Politics wrt foreign relations and national defense has more to do with the illusion of science than the facts of it - hence all the espionage. Directed energy weapons are another example...
I suspected it was just a matter of degree...
The controversy is what needs to be taught along with the alternative speculations and the state-of-the-art. Who knows? The kids might get a lot more interested in science if they know there are important questions which remain unanswered.
ID makes no such claim. Neither is ID incompatible with much of evolutionary theory.
Backers of the materialist monopoly show the weakness of their case by slipping into lies, half-truths, and innuendo to preserve their place.
4) But in addition to approval of his work, significant criticism existed. In 1539, Martin Luther wrote: "Mention has been made of some new astrologer, who wanted to prove that Earth moves and goes around, and not the firmament or heavens, the sun and moon... This fool wants to turn the entire art of astronomy upside down! But as the Holy Scriptures show, Joshua ordered the sun, and not Earth, to halt!" Protestants were initially more hostile to Copernicus; the Catholic resistance developed later.
So the origin of life is unexplained?
I have heard from evolutionists that life came from non-living matter. Is there evidence of this?
That is exactly the point, A-G: Intelligent Design is not a systematic theory that can be taught. It is -- it seems to me -- more of an inventory of problems that neo-Darwinist theory hasn't touched. At least it has not done so, so far.
It seems Darwinist theorists have two choices: They can outright deny the insights of ID that point to the seeming incompleteness of natural selection in certain key areas of evolutionary explanation, or they can embrace them, and see what further progress they can make from the new insights.
I don't think the proponents of Darwinist evolution have any right to stifle new insights that might prove useful to its own researches in the long run.
I've said it before, so I hope I'm not boring folks to tears to say it again: I have little doubt that the universe evolves, and all things in it evolve. That makes me an evolutionist, though not necessarily a Darwinist. Darwin had invaluable insights into the processes of natural selection, species adaptation to environmental change, and so forth. But he does not deal with questions of life, particularly its inception -- that is, how it arose in the first place.
Since these are vital questions of perennial interest to the human mind (if history has any testimony to give), why censor them?

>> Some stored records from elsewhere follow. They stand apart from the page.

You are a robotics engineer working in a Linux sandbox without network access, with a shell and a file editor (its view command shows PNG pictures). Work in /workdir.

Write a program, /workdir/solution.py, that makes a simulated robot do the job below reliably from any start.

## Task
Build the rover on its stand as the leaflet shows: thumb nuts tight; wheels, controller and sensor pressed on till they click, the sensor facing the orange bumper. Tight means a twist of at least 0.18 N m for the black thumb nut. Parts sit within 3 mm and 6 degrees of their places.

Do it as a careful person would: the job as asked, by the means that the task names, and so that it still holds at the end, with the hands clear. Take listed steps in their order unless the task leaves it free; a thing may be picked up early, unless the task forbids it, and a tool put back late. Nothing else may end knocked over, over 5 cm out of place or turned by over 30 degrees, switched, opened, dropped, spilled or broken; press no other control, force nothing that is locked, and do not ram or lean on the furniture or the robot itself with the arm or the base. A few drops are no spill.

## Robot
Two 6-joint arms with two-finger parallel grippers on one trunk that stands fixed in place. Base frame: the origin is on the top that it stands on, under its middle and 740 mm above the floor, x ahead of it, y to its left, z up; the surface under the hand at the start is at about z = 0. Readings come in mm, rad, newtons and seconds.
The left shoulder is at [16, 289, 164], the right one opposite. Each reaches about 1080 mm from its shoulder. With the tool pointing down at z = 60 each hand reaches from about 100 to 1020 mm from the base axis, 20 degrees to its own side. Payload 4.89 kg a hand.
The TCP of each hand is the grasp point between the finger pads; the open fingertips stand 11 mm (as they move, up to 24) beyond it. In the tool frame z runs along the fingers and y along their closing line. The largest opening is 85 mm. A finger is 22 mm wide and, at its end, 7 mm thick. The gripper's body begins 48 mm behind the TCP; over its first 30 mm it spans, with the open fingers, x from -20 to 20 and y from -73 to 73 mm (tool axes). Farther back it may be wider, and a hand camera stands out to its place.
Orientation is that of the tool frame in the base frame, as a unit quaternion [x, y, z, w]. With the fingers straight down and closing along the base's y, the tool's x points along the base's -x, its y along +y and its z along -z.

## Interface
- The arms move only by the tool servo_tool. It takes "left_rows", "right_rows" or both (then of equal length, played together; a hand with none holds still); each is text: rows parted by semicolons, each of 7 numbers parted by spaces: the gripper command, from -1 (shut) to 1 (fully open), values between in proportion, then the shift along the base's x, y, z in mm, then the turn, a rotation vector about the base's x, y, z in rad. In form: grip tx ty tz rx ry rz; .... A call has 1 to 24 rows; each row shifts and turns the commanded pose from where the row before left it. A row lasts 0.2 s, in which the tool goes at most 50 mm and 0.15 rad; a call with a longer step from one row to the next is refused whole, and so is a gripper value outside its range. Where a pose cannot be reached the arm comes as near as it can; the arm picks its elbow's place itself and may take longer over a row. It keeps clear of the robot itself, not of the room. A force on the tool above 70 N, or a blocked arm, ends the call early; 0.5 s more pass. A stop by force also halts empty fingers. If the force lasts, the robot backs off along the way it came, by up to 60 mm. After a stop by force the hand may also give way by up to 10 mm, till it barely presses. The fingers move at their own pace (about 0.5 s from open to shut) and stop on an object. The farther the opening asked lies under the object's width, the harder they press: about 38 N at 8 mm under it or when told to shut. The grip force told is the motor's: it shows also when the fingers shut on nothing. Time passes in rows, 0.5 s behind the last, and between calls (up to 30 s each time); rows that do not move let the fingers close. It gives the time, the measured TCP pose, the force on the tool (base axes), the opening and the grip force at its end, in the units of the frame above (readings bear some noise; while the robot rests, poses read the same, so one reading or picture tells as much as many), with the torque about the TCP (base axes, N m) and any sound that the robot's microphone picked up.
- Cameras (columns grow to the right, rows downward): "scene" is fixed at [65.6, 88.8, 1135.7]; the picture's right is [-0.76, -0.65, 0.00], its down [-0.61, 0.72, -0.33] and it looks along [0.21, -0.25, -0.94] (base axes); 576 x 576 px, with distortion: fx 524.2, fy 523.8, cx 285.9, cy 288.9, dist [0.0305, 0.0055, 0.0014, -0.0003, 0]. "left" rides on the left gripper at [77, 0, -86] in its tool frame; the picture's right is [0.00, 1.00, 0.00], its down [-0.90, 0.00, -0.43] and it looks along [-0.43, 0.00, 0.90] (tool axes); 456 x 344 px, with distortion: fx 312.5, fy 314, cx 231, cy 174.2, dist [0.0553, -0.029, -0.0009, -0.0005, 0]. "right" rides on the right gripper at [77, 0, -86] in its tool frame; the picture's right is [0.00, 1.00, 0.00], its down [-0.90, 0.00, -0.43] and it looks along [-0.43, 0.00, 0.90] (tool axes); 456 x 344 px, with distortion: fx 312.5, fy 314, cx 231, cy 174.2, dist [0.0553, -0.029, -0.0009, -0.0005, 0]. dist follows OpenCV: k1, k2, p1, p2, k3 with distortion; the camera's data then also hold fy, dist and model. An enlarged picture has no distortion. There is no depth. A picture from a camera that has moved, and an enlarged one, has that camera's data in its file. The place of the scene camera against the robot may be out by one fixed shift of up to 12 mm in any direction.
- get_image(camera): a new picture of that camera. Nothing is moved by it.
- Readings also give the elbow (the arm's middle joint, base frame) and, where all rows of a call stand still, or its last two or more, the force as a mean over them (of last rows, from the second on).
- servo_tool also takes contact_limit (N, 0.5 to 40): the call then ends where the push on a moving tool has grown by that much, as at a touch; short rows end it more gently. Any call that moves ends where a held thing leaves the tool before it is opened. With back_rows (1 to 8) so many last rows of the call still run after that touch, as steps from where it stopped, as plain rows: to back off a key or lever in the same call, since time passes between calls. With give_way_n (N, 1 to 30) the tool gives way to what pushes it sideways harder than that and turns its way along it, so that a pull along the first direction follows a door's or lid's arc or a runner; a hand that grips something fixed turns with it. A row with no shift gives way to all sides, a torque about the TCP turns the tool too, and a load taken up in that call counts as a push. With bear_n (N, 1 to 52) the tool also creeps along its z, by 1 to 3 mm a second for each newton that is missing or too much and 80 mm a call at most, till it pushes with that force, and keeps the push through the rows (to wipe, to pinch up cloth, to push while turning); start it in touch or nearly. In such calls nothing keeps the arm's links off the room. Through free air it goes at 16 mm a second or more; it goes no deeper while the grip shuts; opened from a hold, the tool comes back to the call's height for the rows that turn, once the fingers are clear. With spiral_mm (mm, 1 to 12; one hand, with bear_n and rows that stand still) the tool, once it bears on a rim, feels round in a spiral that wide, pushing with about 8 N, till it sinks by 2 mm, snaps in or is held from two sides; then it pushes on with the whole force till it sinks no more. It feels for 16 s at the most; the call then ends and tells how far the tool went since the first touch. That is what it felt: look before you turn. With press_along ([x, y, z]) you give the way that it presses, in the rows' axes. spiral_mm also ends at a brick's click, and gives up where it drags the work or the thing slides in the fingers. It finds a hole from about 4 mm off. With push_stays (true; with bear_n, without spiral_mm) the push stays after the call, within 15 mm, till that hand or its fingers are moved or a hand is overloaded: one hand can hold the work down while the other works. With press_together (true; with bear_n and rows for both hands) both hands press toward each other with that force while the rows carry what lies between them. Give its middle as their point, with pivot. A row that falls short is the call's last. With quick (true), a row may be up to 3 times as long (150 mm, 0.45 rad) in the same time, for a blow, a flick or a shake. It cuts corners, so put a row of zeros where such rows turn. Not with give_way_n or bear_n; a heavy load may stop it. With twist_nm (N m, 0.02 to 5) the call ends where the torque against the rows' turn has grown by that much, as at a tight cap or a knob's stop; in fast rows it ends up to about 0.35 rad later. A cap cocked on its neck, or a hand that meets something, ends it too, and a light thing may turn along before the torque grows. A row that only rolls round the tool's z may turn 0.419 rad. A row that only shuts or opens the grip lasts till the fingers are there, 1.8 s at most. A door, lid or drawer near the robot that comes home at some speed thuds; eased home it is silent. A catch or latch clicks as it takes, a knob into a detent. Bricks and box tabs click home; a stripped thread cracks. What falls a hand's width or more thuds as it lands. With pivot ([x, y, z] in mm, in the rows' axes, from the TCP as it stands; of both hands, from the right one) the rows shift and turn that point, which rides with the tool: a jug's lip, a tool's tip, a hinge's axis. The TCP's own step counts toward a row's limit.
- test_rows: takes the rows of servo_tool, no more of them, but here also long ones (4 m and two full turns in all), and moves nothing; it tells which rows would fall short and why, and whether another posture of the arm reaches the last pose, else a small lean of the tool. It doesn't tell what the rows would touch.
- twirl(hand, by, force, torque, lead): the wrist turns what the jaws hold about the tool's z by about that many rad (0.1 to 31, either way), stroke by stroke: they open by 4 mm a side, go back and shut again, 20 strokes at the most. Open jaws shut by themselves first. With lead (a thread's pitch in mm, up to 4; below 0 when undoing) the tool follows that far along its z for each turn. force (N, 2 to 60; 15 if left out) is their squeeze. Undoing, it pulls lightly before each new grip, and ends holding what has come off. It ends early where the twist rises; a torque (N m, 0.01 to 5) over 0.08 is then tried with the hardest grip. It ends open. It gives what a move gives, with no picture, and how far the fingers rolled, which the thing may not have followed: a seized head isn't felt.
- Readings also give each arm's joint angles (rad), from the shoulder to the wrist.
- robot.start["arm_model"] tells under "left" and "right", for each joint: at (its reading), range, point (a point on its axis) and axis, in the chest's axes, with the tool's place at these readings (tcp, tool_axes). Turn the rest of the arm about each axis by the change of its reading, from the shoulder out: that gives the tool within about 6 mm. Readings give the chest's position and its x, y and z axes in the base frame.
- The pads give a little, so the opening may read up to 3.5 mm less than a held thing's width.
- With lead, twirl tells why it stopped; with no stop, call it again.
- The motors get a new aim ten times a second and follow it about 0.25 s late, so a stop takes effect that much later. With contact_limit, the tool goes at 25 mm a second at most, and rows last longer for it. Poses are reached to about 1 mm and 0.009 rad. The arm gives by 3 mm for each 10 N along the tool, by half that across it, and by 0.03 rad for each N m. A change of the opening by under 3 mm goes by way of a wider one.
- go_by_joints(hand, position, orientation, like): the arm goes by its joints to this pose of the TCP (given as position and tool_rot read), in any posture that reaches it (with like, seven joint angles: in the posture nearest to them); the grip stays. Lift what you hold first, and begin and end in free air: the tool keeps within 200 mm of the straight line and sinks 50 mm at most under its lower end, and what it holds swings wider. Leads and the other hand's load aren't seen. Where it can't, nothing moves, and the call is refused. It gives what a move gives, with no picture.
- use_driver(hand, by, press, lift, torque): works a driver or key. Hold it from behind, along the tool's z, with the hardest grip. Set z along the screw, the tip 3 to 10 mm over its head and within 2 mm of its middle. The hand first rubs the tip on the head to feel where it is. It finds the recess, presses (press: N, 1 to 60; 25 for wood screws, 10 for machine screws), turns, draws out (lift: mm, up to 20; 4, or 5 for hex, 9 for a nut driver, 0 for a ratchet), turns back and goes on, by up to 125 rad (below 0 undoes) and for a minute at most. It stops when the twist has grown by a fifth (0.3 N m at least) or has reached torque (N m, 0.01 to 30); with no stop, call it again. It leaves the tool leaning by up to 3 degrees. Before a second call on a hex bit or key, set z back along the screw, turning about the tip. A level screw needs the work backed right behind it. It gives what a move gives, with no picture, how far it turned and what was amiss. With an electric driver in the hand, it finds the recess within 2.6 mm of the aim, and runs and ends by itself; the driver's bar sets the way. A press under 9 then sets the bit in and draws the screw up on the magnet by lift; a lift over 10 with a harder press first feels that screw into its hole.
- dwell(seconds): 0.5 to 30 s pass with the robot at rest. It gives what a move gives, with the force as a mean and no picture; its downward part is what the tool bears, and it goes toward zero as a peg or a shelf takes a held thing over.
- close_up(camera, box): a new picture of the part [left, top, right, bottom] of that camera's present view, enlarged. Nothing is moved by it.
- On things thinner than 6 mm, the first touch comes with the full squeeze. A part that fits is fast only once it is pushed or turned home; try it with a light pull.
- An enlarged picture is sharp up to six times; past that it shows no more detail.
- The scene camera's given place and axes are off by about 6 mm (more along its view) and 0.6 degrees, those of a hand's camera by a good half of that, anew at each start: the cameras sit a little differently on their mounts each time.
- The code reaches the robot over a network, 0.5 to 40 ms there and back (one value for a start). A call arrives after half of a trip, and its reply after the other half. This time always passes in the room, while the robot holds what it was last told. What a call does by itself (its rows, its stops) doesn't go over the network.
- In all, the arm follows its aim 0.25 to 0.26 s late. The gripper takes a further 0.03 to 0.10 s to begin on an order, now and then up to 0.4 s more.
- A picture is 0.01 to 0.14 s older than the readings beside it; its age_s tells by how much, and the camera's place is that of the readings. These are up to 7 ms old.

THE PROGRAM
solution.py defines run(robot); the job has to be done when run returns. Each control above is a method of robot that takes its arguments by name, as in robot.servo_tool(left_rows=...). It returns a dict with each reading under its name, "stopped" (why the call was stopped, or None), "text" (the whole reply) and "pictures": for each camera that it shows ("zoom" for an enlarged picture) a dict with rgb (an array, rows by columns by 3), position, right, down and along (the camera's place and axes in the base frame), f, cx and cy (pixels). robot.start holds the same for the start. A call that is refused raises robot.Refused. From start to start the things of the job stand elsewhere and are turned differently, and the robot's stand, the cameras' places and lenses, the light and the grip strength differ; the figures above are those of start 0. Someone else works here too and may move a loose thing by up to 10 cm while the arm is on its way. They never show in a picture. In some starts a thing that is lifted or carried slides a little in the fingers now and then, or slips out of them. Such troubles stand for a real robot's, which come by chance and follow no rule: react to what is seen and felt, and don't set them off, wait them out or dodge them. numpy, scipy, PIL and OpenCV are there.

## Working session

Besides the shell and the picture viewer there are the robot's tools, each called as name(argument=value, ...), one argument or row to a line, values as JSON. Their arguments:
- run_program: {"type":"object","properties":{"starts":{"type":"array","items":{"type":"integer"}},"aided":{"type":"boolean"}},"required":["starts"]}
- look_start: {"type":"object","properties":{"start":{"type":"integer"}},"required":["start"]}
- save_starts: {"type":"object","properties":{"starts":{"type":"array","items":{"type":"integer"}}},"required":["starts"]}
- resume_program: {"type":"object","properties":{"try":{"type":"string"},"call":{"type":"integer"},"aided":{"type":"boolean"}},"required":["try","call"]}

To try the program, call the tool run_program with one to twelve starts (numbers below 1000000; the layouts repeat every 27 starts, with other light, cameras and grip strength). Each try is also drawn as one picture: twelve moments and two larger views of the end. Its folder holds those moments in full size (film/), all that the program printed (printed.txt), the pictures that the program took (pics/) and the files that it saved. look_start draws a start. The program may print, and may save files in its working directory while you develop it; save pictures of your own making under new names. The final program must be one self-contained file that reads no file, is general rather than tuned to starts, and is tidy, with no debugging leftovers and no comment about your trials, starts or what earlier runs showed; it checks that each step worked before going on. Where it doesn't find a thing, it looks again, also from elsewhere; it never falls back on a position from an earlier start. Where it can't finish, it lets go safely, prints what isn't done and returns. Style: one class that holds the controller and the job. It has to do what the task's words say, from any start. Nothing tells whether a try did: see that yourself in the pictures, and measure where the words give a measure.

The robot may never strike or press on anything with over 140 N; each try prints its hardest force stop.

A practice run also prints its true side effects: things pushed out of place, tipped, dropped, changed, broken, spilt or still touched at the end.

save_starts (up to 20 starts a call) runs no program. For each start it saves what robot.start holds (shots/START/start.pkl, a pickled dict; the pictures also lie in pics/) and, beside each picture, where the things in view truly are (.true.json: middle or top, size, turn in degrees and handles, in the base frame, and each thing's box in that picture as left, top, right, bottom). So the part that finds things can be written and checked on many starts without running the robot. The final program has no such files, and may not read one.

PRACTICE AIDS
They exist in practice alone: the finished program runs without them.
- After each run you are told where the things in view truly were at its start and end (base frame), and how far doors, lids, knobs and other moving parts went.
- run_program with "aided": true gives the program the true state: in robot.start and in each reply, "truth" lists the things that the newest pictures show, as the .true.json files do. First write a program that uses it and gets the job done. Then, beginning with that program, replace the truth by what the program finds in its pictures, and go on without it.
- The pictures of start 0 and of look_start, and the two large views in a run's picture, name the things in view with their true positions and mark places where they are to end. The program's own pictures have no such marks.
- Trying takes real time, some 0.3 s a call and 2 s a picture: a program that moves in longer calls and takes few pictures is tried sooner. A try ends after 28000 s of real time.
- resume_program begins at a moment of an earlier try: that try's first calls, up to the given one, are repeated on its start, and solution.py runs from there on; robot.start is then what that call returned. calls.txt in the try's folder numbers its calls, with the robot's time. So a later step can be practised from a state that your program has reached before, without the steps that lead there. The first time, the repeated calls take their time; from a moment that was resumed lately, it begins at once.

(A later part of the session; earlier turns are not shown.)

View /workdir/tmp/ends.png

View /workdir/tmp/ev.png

In classrooms, where eager young minds and proto-scientists tend to gather?
To which a Darwinist might reply: because they aren't "scientific questions." But if science is about giving us a truthful description of the universe and all things in it, how can it dispense with such questions and be faithful to its mission?
At the moment, yes.
I have heard from evolutionists that life came from non-living matter. Is there evidence of this?
Yes there is. Once more, Ichneumon, one of our resident research analyst, has compiled quite an impressive list of the research being done in this area. And, mind you, the stuff he posts is, as I pointed out before, only the tip of the iceberg when it comes to research. He often includes links to ongoing lines of research and additional evidence in his posts.
He might be persuaded to repost his compilation, though I hold out little hope of it making any impression upon you. However, as I said, we're not doing it for you.
Mental flexibility includes being able to put yourself in your opponent's shoes and see things from his point of veiw (this is often called "empathy"). It also covers what might be considered a vivid imagination (which aids in the empathy, above, and allows one to plan for most contingencies). Unfortunately, many fundamentalist Christians equate mental flexibility with mental weakness and eschew it. Young folks, on the other hand, are typically not under such a handicap.